One area the company is now focusing on is converting all of its drill rigs and completion operations from diesel to natural gas, which will achieve further reductions, both in emissions and costs.

“It generates a meaningful CO2 reduction, as well as associated compounds that are created when you burn diesel, but also reduces our costs, after we pay out our capital investments,” Rose said. “So shareholders get a double win. They get a net cleaner methane molecule and they get a more profitable company.”

He added that if the whole sector converted from diesel to natural gas, the emissions reductions would be “enormous.”

Global export expansion

Ultimately, he thinks B.C.’s natural gas sector has a bright future.

“Any worldwide demand projection that you look at -- even those with the most aggressive renewables build out -- natural gas is the largest component of the energy stack for several decades to come,” Rose said.
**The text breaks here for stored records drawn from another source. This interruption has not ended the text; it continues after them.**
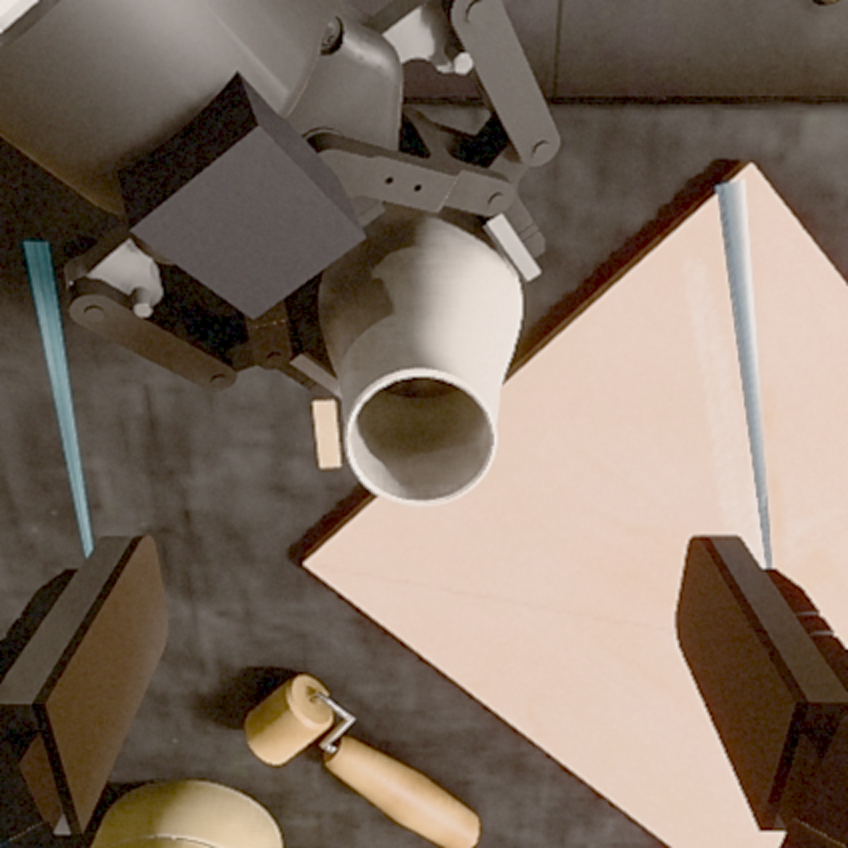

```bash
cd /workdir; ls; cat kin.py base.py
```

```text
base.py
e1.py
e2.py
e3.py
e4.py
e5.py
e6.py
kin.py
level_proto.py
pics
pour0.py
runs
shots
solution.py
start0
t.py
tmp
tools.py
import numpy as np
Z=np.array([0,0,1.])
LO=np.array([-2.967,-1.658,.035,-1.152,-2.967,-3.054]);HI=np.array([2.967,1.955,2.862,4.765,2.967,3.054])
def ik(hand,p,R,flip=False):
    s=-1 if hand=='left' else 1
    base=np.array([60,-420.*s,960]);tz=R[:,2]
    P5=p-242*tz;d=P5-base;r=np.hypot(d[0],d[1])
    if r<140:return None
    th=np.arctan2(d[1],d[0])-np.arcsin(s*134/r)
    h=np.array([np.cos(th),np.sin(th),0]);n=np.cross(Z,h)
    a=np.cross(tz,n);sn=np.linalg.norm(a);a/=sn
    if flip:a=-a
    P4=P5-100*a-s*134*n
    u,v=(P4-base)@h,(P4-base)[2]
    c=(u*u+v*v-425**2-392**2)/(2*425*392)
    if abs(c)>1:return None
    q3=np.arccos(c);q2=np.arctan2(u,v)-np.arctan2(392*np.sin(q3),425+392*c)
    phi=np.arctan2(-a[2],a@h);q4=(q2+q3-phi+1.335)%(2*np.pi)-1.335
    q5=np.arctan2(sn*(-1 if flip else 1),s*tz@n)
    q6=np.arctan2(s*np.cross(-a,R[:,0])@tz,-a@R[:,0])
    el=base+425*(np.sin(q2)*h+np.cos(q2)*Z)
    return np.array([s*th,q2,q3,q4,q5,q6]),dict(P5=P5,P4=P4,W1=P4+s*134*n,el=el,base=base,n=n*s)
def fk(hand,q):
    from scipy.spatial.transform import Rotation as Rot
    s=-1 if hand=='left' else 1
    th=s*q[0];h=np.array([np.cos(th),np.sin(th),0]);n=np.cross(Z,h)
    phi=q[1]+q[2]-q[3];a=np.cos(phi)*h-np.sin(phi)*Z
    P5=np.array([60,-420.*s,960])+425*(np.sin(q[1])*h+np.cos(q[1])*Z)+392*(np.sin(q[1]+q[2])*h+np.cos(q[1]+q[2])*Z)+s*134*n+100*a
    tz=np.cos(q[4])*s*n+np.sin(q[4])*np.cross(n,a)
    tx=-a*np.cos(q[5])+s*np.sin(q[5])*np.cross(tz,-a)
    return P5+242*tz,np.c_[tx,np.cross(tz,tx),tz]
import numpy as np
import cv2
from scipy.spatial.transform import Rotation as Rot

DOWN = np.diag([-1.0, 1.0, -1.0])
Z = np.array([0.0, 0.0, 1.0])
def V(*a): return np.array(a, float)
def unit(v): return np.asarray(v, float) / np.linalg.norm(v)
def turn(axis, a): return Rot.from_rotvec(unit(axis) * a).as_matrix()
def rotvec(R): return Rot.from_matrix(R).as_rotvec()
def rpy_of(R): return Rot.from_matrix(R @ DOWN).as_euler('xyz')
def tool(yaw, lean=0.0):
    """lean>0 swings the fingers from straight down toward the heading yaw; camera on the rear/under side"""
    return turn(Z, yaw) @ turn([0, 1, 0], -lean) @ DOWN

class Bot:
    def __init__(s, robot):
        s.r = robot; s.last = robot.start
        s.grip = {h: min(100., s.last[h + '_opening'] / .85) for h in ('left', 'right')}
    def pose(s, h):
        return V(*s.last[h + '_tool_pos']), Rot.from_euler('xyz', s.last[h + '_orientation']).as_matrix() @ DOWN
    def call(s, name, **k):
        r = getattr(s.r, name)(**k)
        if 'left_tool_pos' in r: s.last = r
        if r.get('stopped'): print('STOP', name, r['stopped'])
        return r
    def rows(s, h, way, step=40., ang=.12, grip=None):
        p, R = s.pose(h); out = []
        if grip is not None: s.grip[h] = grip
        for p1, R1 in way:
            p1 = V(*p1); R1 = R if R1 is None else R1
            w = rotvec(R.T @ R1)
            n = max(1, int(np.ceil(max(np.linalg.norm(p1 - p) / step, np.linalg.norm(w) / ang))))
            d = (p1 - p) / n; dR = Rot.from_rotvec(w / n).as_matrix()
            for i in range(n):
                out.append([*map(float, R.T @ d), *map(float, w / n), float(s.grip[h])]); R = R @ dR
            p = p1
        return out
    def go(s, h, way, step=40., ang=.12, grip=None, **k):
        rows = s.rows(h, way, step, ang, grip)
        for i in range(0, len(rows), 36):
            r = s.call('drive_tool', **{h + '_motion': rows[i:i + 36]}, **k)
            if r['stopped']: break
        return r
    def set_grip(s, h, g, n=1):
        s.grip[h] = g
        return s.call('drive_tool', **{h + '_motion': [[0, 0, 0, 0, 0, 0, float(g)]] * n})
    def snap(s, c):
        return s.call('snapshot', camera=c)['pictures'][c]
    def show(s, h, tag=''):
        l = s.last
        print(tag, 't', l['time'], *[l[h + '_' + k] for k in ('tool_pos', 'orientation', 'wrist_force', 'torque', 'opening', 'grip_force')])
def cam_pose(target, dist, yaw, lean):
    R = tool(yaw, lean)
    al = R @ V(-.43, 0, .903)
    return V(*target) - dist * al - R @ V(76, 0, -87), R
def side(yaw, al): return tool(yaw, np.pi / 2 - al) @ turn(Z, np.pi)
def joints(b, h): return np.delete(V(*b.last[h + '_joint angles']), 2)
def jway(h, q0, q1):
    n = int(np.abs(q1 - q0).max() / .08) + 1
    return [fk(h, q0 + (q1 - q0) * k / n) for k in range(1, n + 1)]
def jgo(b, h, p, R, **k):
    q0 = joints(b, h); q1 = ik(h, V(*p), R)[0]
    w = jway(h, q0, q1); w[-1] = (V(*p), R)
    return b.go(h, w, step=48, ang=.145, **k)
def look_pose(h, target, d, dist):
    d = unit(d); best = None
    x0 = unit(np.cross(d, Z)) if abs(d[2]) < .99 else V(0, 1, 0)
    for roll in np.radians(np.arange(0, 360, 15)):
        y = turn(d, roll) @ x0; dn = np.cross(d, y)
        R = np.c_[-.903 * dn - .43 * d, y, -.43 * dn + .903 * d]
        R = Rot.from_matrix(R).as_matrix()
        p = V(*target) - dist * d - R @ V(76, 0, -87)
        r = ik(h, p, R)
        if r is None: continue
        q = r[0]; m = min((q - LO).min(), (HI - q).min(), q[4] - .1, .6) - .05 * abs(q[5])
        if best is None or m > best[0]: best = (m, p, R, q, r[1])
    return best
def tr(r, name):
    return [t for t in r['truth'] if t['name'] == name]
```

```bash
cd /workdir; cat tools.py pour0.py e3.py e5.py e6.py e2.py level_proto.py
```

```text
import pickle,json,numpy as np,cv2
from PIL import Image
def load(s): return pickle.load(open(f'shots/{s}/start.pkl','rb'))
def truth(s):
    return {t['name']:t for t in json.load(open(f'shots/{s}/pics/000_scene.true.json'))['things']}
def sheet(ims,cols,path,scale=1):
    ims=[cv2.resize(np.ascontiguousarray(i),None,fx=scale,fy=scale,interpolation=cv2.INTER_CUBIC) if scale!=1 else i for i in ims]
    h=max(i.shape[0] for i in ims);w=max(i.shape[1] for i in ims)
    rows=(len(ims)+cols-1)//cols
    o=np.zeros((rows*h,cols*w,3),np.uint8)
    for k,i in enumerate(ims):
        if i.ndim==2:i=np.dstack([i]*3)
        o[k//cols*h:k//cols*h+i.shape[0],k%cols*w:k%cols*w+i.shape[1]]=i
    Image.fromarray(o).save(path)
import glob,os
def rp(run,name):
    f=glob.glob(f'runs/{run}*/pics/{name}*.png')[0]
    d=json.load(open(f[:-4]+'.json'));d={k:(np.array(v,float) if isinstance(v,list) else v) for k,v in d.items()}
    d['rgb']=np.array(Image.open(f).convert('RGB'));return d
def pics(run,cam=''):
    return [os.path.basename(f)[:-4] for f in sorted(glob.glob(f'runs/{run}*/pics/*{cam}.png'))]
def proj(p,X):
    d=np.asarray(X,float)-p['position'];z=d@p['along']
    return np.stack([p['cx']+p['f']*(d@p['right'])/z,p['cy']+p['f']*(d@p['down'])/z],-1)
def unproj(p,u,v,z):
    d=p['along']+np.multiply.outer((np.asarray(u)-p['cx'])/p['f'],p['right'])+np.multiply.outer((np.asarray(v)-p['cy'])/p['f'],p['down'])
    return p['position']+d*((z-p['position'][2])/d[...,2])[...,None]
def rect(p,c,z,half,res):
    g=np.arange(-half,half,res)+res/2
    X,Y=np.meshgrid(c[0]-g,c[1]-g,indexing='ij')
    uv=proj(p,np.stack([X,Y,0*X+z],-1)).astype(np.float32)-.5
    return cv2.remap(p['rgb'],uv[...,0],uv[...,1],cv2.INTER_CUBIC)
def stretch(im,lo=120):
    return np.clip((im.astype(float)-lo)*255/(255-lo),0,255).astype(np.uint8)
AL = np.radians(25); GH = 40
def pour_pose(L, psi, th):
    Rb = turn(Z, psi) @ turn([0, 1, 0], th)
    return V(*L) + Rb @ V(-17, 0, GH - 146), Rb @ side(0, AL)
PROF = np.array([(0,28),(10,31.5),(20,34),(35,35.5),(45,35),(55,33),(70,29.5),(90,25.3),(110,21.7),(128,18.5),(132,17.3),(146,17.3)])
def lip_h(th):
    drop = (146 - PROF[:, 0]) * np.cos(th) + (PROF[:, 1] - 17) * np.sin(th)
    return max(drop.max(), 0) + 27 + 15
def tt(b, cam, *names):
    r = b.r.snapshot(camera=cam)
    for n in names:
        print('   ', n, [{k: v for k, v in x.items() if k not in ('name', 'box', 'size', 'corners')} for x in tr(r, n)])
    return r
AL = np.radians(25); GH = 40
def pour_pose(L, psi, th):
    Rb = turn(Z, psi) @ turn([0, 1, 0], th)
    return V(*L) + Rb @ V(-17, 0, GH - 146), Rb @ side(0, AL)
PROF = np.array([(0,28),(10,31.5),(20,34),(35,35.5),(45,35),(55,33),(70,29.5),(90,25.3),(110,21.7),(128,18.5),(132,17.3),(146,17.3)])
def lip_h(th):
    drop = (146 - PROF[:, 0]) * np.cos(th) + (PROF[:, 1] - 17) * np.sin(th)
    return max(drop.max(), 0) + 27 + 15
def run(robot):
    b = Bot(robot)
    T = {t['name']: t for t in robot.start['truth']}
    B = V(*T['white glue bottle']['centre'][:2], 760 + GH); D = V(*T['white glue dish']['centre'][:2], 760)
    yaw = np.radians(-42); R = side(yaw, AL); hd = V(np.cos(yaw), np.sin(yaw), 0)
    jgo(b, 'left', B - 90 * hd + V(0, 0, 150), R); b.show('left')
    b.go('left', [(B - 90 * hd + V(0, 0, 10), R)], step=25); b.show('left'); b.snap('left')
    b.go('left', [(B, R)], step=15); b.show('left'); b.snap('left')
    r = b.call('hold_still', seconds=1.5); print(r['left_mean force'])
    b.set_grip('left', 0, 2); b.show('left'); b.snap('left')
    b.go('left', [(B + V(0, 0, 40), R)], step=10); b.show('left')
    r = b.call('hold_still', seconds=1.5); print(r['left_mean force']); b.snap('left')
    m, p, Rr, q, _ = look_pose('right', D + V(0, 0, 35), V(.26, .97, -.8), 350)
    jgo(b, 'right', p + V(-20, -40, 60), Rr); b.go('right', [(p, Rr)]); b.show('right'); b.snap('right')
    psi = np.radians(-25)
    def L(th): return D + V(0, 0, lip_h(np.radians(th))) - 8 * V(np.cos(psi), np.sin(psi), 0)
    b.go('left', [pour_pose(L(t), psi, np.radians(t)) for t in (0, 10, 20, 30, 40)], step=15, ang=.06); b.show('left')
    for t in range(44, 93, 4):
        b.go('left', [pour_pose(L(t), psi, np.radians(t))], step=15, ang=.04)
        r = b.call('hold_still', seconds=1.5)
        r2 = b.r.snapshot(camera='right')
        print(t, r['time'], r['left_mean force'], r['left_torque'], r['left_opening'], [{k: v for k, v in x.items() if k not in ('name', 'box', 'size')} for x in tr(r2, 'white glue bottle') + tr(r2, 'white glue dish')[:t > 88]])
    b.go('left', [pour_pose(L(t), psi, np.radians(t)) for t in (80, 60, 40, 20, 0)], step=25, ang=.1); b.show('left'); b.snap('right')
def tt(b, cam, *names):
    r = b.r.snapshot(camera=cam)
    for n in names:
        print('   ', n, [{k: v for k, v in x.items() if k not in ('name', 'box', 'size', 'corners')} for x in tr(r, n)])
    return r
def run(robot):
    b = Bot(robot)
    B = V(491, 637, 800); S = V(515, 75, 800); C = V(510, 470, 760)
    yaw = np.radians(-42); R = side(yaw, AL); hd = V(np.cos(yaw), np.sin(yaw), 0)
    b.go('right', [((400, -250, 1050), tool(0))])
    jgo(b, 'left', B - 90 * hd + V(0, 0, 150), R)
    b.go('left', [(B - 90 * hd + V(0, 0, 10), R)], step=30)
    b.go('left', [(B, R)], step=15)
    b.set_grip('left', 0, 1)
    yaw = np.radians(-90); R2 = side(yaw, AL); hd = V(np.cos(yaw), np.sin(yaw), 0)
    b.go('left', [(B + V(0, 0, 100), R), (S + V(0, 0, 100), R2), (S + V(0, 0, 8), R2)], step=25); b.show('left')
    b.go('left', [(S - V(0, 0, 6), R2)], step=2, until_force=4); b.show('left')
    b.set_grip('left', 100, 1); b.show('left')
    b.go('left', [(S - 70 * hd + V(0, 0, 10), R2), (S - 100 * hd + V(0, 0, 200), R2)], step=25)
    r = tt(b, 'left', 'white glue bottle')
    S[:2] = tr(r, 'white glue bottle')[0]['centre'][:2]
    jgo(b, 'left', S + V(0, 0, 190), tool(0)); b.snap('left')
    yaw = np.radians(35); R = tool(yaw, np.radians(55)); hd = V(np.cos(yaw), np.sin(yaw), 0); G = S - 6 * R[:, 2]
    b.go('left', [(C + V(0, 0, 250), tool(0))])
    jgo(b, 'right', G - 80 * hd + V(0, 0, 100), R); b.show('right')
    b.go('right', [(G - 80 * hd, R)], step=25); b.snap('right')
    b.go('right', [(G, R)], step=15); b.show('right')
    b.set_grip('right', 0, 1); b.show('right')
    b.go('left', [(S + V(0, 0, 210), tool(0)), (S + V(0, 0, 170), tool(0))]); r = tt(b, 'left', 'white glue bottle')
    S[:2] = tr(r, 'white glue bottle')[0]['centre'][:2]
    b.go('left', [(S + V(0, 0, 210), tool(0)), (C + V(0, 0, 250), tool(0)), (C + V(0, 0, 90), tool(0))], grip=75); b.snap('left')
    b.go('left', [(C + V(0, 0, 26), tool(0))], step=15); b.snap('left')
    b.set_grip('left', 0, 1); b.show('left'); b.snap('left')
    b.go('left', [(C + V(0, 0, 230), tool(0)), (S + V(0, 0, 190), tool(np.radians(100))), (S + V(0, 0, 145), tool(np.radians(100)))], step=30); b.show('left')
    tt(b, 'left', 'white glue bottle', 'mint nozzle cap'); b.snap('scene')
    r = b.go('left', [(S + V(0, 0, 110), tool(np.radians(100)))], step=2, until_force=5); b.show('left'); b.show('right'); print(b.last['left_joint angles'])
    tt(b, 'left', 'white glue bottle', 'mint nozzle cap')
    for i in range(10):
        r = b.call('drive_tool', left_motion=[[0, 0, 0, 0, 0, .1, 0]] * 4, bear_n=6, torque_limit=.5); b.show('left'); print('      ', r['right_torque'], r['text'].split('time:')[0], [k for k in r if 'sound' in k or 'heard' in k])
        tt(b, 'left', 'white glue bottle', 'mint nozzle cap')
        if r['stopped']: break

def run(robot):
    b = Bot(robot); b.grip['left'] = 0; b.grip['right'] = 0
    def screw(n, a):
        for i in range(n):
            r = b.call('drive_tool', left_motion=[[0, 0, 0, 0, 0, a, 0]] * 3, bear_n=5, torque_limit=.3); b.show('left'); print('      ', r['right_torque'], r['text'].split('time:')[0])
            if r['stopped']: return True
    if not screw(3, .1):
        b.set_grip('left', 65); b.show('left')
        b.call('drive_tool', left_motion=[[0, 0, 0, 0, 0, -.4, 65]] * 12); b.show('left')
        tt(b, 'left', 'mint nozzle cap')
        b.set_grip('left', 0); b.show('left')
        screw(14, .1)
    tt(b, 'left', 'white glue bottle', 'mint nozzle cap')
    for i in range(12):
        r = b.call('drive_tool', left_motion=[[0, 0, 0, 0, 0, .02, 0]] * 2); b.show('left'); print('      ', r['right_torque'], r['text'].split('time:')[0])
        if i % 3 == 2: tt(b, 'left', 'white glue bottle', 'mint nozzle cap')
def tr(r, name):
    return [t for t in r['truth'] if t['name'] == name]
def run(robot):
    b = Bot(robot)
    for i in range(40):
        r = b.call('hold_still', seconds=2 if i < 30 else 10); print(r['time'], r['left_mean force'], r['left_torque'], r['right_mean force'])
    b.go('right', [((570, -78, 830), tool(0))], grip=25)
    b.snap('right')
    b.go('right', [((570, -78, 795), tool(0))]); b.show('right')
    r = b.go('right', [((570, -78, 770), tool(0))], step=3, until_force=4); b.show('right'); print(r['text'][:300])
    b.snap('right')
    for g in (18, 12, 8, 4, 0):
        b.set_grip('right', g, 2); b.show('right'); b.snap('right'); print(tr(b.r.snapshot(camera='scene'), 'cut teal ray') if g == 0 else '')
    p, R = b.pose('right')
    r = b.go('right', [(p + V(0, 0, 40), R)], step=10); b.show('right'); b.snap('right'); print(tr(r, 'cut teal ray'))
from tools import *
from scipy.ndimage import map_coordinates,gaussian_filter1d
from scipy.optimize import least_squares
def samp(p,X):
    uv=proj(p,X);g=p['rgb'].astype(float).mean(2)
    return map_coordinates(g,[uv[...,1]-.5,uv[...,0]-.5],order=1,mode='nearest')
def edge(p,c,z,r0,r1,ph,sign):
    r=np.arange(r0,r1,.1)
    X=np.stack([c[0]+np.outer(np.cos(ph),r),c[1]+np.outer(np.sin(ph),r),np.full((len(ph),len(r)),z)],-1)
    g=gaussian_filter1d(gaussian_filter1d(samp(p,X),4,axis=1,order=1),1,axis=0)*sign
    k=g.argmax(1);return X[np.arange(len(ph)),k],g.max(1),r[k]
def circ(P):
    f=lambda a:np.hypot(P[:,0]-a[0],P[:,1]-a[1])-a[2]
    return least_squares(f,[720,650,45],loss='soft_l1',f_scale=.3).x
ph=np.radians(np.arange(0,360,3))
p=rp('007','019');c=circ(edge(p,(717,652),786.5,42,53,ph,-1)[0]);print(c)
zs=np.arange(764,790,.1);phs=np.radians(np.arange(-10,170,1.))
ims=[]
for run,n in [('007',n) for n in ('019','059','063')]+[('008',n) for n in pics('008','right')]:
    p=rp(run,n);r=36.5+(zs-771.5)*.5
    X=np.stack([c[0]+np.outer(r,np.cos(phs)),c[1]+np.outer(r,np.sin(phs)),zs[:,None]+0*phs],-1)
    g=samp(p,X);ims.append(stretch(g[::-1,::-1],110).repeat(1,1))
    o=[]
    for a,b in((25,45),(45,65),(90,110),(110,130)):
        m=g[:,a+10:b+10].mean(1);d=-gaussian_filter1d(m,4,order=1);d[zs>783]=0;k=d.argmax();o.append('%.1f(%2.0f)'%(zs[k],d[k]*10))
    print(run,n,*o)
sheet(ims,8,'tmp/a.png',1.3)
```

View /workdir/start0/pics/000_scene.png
“It's also the most affordable in that energy stack. For Canada, with its ever-cleaner methane molecules, we should be providing as much of the world's growing (natural) gas requirements as possible.”

Big players are betting on it.

AltaGas Ltd. built a propane export terminal in Prince Rupert, and Royal Vopak is expected to soon make a final investment decision on a new bulk liquids terminal in Prince Rupert as well that would store and export propane, as well as other liquids.

And, of course, all that “dry” gas that is the byproduct of natural gas liquids production in B.C. will also soon have a new market in Asia, in the form of liquefied natural gas. The $40 billion investment being made by LNG Canada is the largest private investment ever made in Canada to date.

A recent Canadian Energy Regulator (CER) forecast the shift away from coal and oil is expected to increase the global demand for natural gas, since it is the lower-carbon energy source of choice for the firm power needed to backstop intermittent wind and solar power.

The CER used two scenarios in its modelling, including one in which Canada and other countries increased efforts to decarbonize and shift away from oil.

“Under both scenarios, B.C. continues to have strong natural gas production growth and will, in fact, become the largest natural gas producer in Canada by 2040,” said Gitane De Silva, tCER’s chief executive officer.

Alberta is currently the largest natural gas producer in Canada.

“Our projections see B.C. natural gas production being driven by liquids production, as well as LNG export assumptions,” De Silva said. “So we see natural gas as extremely important to Canada's economic energy recovery, and it will only increase in importance over the next 30 years.”